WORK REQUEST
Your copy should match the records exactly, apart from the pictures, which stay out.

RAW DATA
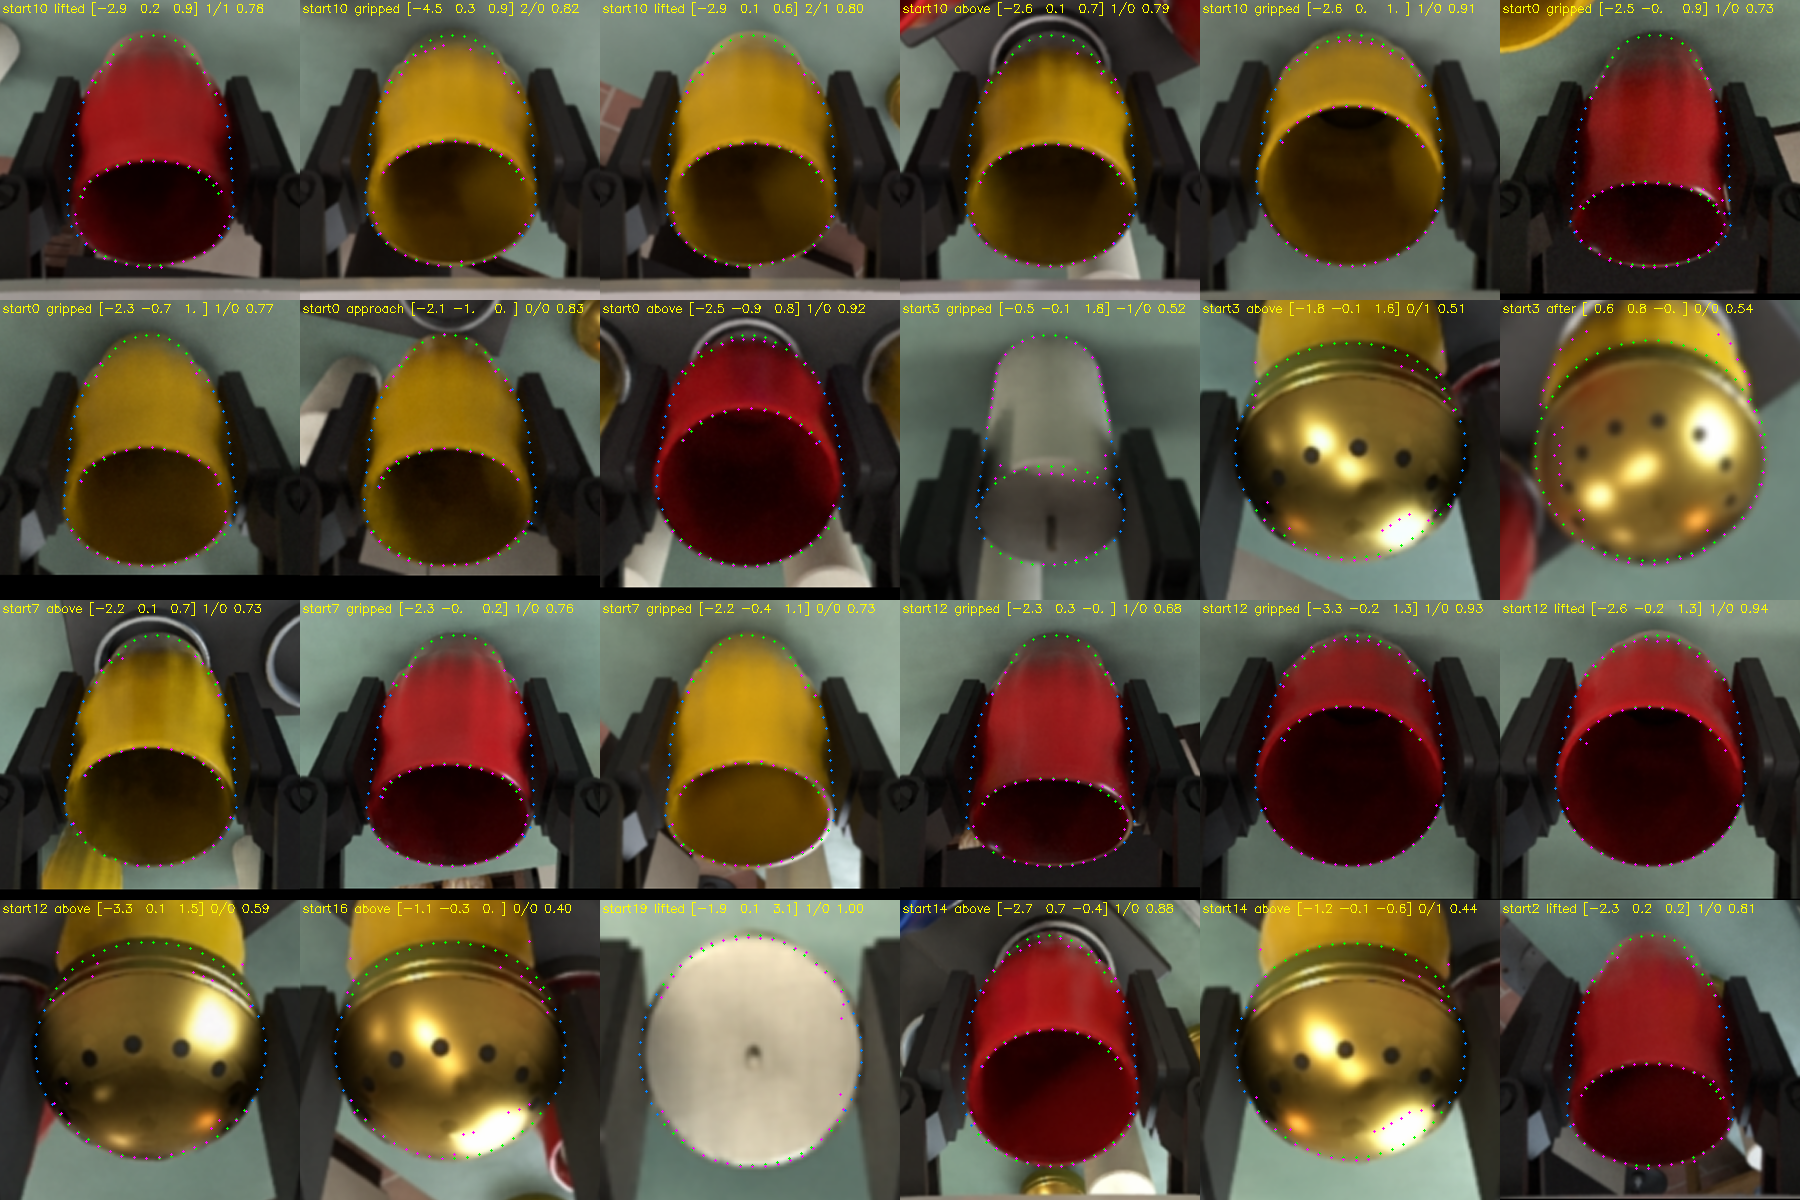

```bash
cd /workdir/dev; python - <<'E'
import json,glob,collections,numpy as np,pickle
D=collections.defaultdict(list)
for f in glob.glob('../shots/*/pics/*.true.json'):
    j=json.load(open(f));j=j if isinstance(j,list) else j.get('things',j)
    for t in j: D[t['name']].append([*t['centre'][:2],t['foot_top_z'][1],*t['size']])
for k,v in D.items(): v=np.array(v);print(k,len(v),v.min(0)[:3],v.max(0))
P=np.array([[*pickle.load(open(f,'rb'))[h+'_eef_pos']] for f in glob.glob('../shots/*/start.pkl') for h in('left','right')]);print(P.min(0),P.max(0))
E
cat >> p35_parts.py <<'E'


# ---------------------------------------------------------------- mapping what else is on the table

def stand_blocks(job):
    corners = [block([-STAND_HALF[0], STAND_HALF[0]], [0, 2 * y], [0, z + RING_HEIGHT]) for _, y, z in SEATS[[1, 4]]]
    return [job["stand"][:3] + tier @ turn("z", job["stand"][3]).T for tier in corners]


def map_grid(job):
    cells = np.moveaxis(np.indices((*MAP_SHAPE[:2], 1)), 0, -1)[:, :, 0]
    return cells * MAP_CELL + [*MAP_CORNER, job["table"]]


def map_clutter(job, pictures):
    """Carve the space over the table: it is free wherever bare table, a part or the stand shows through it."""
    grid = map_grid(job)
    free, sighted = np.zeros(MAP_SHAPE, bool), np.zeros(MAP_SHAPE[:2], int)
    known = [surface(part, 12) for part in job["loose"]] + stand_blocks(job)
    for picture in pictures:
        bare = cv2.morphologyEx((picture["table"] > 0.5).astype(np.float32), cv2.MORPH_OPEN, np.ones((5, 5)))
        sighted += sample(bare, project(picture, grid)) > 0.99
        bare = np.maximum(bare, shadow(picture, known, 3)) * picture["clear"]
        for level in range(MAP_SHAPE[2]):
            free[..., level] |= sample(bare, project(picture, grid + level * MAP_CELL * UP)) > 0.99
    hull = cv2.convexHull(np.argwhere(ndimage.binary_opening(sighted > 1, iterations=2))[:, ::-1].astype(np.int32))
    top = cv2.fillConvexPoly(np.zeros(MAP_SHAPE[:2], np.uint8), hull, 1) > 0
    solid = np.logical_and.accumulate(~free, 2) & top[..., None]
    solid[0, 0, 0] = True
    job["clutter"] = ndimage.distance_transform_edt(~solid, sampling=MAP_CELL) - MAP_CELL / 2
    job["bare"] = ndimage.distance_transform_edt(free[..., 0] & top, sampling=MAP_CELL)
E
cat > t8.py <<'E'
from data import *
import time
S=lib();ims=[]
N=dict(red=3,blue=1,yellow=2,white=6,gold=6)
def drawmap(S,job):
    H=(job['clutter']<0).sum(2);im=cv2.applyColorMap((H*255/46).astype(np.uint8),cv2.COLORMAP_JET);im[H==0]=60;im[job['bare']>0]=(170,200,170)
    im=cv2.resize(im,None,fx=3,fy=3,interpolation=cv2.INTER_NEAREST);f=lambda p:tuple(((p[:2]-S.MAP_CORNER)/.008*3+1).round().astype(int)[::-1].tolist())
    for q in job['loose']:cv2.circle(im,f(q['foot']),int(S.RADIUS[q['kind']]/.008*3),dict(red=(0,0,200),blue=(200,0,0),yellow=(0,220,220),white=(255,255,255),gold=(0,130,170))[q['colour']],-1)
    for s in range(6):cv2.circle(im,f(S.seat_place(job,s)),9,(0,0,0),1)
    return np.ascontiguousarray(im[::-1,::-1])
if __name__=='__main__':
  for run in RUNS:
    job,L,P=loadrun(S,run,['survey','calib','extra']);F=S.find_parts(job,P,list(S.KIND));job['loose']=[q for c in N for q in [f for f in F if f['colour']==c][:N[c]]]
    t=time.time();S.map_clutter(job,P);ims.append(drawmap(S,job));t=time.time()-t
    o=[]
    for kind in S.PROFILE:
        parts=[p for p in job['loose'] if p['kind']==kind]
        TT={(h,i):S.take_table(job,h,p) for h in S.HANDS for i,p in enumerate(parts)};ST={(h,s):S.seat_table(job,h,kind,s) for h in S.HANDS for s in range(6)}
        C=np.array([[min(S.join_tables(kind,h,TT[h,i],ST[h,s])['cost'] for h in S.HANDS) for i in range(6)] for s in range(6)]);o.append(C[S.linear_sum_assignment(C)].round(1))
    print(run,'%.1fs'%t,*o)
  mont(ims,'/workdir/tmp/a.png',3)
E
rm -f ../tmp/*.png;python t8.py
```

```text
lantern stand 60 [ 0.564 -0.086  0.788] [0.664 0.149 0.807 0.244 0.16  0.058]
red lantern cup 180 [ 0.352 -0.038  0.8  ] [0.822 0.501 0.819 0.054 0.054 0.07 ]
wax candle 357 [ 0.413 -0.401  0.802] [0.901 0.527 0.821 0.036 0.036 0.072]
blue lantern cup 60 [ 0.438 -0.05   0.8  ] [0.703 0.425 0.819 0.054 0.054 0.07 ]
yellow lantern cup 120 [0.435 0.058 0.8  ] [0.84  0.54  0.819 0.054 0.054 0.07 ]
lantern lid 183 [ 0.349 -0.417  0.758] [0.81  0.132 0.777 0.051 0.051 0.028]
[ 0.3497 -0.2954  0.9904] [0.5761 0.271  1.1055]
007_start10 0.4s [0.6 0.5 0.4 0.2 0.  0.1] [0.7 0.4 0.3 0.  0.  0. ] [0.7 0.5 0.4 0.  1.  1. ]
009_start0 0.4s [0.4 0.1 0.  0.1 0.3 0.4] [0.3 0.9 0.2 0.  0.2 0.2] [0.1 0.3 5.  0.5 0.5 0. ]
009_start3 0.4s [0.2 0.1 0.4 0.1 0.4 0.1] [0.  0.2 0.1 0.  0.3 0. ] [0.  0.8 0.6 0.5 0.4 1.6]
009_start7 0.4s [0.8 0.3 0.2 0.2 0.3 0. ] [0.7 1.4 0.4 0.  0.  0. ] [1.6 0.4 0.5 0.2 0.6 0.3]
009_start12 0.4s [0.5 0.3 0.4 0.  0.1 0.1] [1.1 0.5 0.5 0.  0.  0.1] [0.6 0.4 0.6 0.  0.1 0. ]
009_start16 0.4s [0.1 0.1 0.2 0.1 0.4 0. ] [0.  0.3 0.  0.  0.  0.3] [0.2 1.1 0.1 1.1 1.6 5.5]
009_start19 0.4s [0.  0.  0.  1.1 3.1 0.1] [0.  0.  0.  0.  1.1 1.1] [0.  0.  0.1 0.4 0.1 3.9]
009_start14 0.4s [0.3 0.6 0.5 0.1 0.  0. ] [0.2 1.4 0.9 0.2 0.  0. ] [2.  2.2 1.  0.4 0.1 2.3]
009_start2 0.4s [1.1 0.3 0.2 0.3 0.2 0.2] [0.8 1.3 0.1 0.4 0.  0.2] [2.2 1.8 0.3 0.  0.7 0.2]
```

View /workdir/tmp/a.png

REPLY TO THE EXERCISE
```bash
cd /workdir/dev; python - <<'E'
import json,glob,collections,numpy as np,pickle
D=collections.defaultdict(list)
for f in glob.glob('../shots/*/pics/*.true.json'):
    j=json.load(open(f));j=j if isinstance(j,list) else j.get('things',j)
    for t in j: D[t['name']].append([*t['centre'][:2],t['foot_top_z'][1],*t['size']])
for k,v in D.items(): v=np.array(v);print(k,len(v),v.min(0)[:3],v.max(0))
P=np.array([[*pickle.load(open(f,'rb'))[h+'_eef_pos']] for f in glob.glob('../shots/*/start.pkl') for h in('left','right')]);print(P.min(0),P.max(0))
E
cat >> p35_parts.py <<'E'


# ---------------------------------------------------------------- mapping what else is on the table

def stand_blocks(job):
    corners = [block([-STAND_HALF[0], STAND_HALF[0]], [0, 2 * y], [0, z + RING_HEIGHT]) for _, y, z in SEATS[[1, 4]]]
    return [job["stand"][:3] + tier @ turn("z", job["stand"][3]).T for tier in corners]


def map_grid(job):
    cells = np.moveaxis(np.indices((*MAP_SHAPE[:2], 1)), 0, -1)[:, :, 0]
    return cells * MAP_CELL + [*MAP_CORNER, job["table"]]


def map_clutter(job, pictures):
    """Carve the space over the table: it is free wherever bare table, a part or the stand shows through it."""
    grid = map_grid(job)
    free, sighted = np.zeros(MAP_SHAPE, bool), np.zeros(MAP_SHAPE[:2], int)
    known = [surface(part, 12) for part in job["loose"]] + stand_blocks(job)
    for picture in pictures:
        bare = cv2.morphologyEx((picture["table"] > 0.5).astype(np.float32), cv2.MORPH_OPEN, np.ones((5, 5)))
        sighted += sample(bare, project(picture, grid)) > 0.99
        bare = np.maximum(bare, shadow(picture, known, 3)) * picture["clear"]
        for level in range(MAP_SHAPE[2]):
            free[..., level] |= sample(bare, project(picture, grid + level * MAP_CELL * UP)) > 0.99
    hull = cv2.convexHull(np.argwhere(ndimage.binary_opening(sighted > 1, iterations=2))[:, ::-1].astype(np.int32))
    top = cv2.fillConvexPoly(np.zeros(MAP_SHAPE[:2], np.uint8), hull, 1) > 0
    solid = np.logical_and.accumulate(~free, 2) & top[..., None]
    solid[0, 0, 0] = True
    job["clutter"] = ndimage.distance_transform_edt(~solid, sampling=MAP_CELL) - MAP_CELL / 2
    job["bare"] = ndimage.distance_transform_edt(free[..., 0] & top, sampling=MAP_CELL)
E
cat > t8.py <<'E'
from data import *
import time
S=lib();ims=[]
N=dict(red=3,blue=1,yellow=2,white=6,gold=6)
def drawmap(S,job):
    H=(job['clutter']<0).sum(2);im=cv2.applyColorMap((H*255/46).astype(np.uint8),cv2.COLORMAP_JET);im[H==0]=60;im[job['bare']>0]=(170,200,170)
    im=cv2.resize(im,None,fx=3,fy=3,interpolation=cv2.INTER_NEAREST);f=lambda p:tuple(((p[:2]-S.MAP_CORNER)/.008*3+1).round().astype(int)[::-1].tolist())
    for q in job['loose']:cv2.circle(im,f(q['foot']),int(S.RADIUS[q['kind']]/.008*3),dict(red=(0,0,200),blue=(200,0,0),yellow=(0,220,220),white=(255,255,255),gold=(0,130,170))[q['colour']],-1)
    for s in range(6):cv2.circle(im,f(S.seat_place(job,s)),9,(0,0,0),1)
    return np.ascontiguousarray(im[::-1,::-1])
if __name__=='__main__':
  for run in RUNS:
    job,L,P=loadrun(S,run,['survey','calib','extra']);F=S.find_parts(job,P,list(S.KIND));job['loose']=[q for c in N for q in [f for f in F if f['colour']==c][:N[c]]]
    t=time.time();S.map_clutter(job,P);ims.append(drawmap(S,job));t=time.time()-t
    o=[]
    for kind in S.PROFILE:
        parts=[p for p in job['loose'] if p['kind']==kind]
        TT={(h,i):S.take_table(job,h,p) for h in S.HANDS for i,p in enumerate(parts)};ST={(h,s):S.seat_table(job,h,kind,s) for h in S.HANDS for s in range(6)}
        C=np.array([[min(S.join_tables(kind,h,TT[h,i],ST[h,s])['cost'] for h in S.HANDS) for i in range(6)] for s in range(6)]);o.append(C[S.linear_sum_assignment(C)].round(1))
    print(run,'%.1fs'%t,*o)
  mont(ims,'/workdir/tmp/a.png',3)
E
rm -f ../tmp/*.png;python t8.py
```

```text
lantern stand 60 [ 0.564 -0.086  0.788] [0.664 0.149 0.807 0.244 0.16  0.058]
red lantern cup 180 [ 0.352 -0.038  0.8  ] [0.822 0.501 0.819 0.054 0.054 0.07 ]
wax candle 357 [ 0.413 -0.401  0.802] [0.901 0.527 0.821 0.036 0.036 0.072]
blue lantern cup 60 [ 0.438 -0.05   0.8  ] [0.703 0.425 0.819 0.054 0.054 0.07 ]
yellow lantern cup 120 [0.435 0.058 0.8  ] [0.84  0.54  0.819 0.054 0.054 0.07 ]
lantern lid 183 [ 0.349 -0.417  0.758] [0.81  0.132 0.777 0.051 0.051 0.028]
[ 0.3497 -0.2954  0.9904] [0.5761 0.271  1.1055]
007_start10 0.4s [0.6 0.5 0.4 0.2 0.  0.1] [0.7 0.4 0.3 0.  0.  0. ] [0.7 0.5 0.4 0.  1.  1. ]
009_start0 0.4s [0.4 0.1 0.  0.1 0.3 0.4] [0.3 0.9 0.2 0.  0.2 0.2] [0.1 0.3 5.  0.5 0.5 0. ]
009_start3 0.4s [0.2 0.1 0.4 0.1 0.4 0.1] [0.  0.2 0.1 0.  0.3 0. ] [0.  0.8 0.6 0.5 0.4 1.6]
009_start7 0.4s [0.8 0.3 0.2 0.2 0.3 0. ] [0.7 1.4 0.4 0.  0.  0. ] [1.6 0.4 0.5 0.2 0.6 0.3]
009_start12 0.4s [0.5 0.3 0.4 0.  0.1 0.1] [1.1 0.5 0.5 0.  0.  0.1] [0.6 0.4 0.6 0.  0.1 0. ]
009_start16 0.4s [0.1 0.1 0.2 0.1 0.4 0. ] [0.  0.3 0.  0.  0.  0.3] [0.2 1.1 0.1 1.1 1.6 5.5]
009_start19 0.4s [0.  0.  0.  1.1 3.1 0.1] [0.  0.  0.  0.  1.1 1.1] [0.  0.  0.1 0.4 0.1 3.9]
009_start14 0.4s [0.3 0.6 0.5 0.1 0.  0. ] [0.2 1.4 0.9 0.2 0.  0. ] [2.  2.2 1.  0.4 0.1 2.3]
009_start2 0.4s [1.1 0.3 0.2 0.3 0.2 0.2] [0.8 1.3 0.1 0.4 0.  0.2] [2.2 1.8 0.3 0.  0.7 0.2]
```

View /workdir/tmp/a.png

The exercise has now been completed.